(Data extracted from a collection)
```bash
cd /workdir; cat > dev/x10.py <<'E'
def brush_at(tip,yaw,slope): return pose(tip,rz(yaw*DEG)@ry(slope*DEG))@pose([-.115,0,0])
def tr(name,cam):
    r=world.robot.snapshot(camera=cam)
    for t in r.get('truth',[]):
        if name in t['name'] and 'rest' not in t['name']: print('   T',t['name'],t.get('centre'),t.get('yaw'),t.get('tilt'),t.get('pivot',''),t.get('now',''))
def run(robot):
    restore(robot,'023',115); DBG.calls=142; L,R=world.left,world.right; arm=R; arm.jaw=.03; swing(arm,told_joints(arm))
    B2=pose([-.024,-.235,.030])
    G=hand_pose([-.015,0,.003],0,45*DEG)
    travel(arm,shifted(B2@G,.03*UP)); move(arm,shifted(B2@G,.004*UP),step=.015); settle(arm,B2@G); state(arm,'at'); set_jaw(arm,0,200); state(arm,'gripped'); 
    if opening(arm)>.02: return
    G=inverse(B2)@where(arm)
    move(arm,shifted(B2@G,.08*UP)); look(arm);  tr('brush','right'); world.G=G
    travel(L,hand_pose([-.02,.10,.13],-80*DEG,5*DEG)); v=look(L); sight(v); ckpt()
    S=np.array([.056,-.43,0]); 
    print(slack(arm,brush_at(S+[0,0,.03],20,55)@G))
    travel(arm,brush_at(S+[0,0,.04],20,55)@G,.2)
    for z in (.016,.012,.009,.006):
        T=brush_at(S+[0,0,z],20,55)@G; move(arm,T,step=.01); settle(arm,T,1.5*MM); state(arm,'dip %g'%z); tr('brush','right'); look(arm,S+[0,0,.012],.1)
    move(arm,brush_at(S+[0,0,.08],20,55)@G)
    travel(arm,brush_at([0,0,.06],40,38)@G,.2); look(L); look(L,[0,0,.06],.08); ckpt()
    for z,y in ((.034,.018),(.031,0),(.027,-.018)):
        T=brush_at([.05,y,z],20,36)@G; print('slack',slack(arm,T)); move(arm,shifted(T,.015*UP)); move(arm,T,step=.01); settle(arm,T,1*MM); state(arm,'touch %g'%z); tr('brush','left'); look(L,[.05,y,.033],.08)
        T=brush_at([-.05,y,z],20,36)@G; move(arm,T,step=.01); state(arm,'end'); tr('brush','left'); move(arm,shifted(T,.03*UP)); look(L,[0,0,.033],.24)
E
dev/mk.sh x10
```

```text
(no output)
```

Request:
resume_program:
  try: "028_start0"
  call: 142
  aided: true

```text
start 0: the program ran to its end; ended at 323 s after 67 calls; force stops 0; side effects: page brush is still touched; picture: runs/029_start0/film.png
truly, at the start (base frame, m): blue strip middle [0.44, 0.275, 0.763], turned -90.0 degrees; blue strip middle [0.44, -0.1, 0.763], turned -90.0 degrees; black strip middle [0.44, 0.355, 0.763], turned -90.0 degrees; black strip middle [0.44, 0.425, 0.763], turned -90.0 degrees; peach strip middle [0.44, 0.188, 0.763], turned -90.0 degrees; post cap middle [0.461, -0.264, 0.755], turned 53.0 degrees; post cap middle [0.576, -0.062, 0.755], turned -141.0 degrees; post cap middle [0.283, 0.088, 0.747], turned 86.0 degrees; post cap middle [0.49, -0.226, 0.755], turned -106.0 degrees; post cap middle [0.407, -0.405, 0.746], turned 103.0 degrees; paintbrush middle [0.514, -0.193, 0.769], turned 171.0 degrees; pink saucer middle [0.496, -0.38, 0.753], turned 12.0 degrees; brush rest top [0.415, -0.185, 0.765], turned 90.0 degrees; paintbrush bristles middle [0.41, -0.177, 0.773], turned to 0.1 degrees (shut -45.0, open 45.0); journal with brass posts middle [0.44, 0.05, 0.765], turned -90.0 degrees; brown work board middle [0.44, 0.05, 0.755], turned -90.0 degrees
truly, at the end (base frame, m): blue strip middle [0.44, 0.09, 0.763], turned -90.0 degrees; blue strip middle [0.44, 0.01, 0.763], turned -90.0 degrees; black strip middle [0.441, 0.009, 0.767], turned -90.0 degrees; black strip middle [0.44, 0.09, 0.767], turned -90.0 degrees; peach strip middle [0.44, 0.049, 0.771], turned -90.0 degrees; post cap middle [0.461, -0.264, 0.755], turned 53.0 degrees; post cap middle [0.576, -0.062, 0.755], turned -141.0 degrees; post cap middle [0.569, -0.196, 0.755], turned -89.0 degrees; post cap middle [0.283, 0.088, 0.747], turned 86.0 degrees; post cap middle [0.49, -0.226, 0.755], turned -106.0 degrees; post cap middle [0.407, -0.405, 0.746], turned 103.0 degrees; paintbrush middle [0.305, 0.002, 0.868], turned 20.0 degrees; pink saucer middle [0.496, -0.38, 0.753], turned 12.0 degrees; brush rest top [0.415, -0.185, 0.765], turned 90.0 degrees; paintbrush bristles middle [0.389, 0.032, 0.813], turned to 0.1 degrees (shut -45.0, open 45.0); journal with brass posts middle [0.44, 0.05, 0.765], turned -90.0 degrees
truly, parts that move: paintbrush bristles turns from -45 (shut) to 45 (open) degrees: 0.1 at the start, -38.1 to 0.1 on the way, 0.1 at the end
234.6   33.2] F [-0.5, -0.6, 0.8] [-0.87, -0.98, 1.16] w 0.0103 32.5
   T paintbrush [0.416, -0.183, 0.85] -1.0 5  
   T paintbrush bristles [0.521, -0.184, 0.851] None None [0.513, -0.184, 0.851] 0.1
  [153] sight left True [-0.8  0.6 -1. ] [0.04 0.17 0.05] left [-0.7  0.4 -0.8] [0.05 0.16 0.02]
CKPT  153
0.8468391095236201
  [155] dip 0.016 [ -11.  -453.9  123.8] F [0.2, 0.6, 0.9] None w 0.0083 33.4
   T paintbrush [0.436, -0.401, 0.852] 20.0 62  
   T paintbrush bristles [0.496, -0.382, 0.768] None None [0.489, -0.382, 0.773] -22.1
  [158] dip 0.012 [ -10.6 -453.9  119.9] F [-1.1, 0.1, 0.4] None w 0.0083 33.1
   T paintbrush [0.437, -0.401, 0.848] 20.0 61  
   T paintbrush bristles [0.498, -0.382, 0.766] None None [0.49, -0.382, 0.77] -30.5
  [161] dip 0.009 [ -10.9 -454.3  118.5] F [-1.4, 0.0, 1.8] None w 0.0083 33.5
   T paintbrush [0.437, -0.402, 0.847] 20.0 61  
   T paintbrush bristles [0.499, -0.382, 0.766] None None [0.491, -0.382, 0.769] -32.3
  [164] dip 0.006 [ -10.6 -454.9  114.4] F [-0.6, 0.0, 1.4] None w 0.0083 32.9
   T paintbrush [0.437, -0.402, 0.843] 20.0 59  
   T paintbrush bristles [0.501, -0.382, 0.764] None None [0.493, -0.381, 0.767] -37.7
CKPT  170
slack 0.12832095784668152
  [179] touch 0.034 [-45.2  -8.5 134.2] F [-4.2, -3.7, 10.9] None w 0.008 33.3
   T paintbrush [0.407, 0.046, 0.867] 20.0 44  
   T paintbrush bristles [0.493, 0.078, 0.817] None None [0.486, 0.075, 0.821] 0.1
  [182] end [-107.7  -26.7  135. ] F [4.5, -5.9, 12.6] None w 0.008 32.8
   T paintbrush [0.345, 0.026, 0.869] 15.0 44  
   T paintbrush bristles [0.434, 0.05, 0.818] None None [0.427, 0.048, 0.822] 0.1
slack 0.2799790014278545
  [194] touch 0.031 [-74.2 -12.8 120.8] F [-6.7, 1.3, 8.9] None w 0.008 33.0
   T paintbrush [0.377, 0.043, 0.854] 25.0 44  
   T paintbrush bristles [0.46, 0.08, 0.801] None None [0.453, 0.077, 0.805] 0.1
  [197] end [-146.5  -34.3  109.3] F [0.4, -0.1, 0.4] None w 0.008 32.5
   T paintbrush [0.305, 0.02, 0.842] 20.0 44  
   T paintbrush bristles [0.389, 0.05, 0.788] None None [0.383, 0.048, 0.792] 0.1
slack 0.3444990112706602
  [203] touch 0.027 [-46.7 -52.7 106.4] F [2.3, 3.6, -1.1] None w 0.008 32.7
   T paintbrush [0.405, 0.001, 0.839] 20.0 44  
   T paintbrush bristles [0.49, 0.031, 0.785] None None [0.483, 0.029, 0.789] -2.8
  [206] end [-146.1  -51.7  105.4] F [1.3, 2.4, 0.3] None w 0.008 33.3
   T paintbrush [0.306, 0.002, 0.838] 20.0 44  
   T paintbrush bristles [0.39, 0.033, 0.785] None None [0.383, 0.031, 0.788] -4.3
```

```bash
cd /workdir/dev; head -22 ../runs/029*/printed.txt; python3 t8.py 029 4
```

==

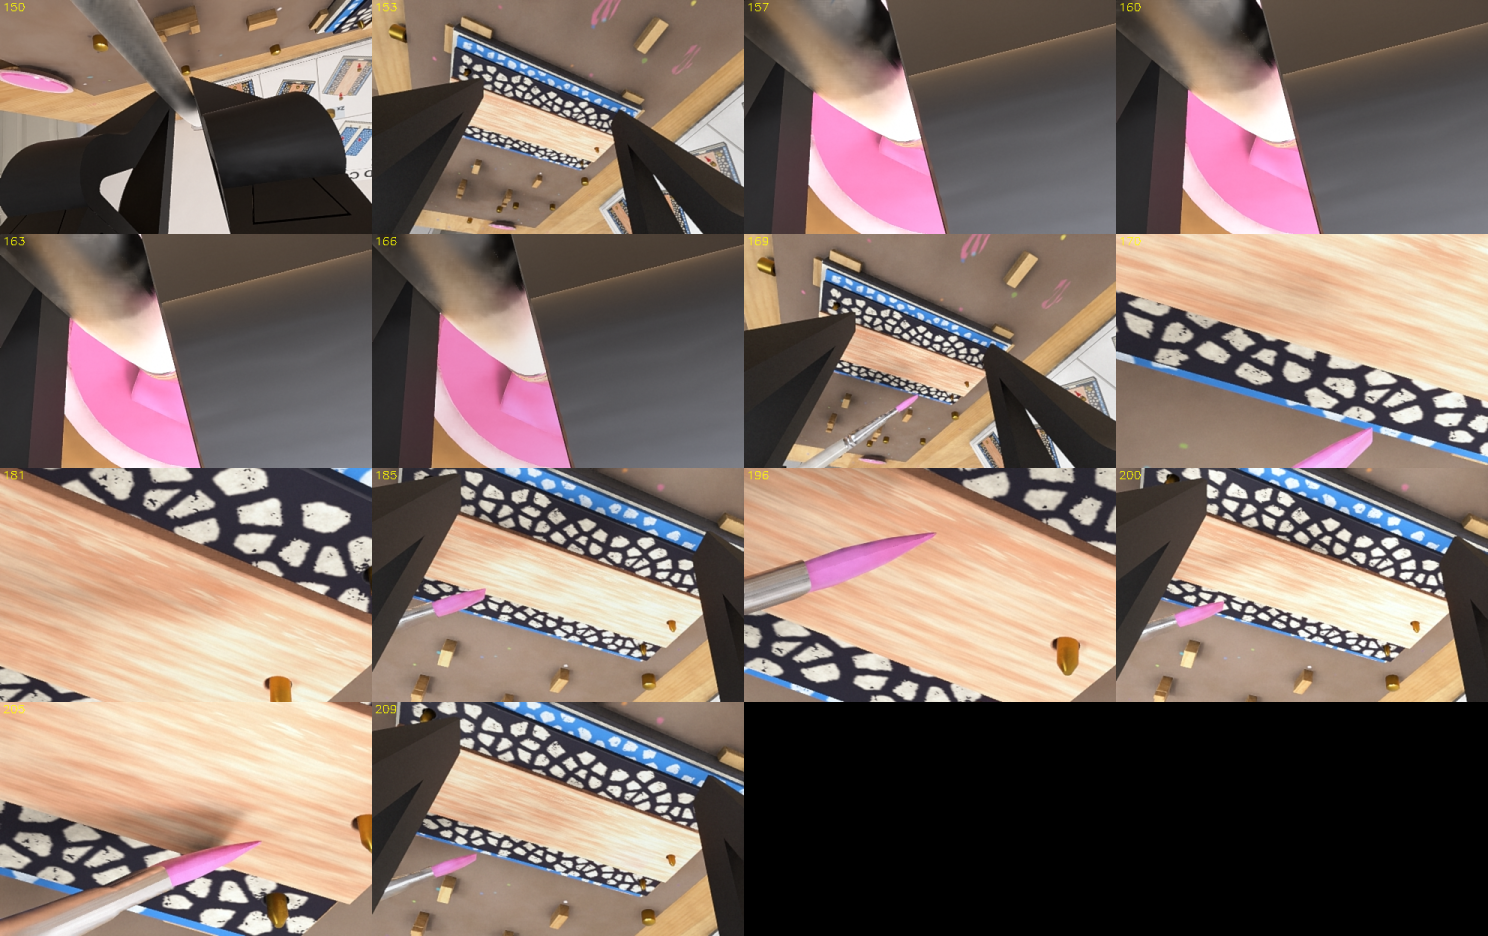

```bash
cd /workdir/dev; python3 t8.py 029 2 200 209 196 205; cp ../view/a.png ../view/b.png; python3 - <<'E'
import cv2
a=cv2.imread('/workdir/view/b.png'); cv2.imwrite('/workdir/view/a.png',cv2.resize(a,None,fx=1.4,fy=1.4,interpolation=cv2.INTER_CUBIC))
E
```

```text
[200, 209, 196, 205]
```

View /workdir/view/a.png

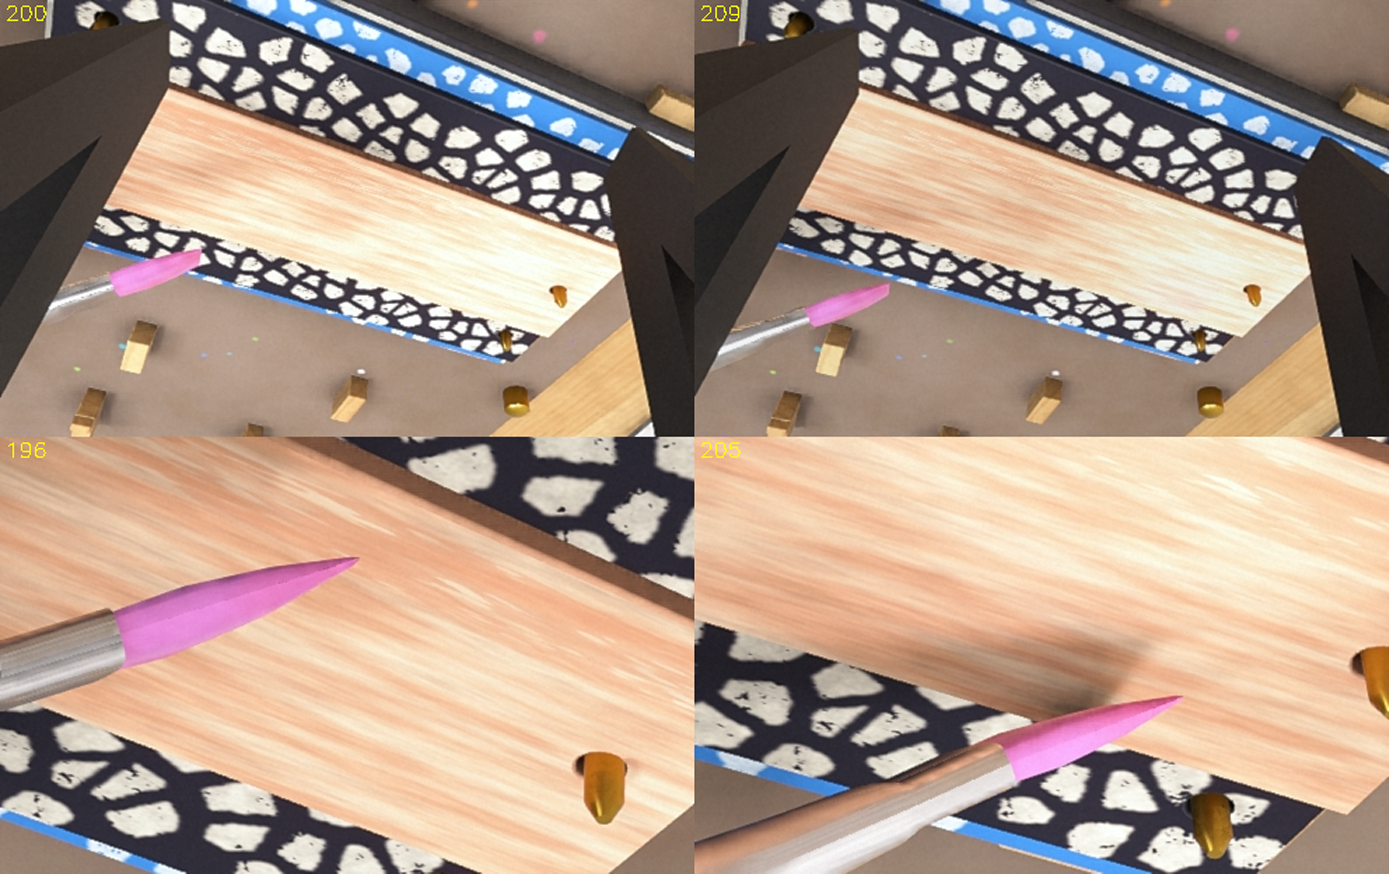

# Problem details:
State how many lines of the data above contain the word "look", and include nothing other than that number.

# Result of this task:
6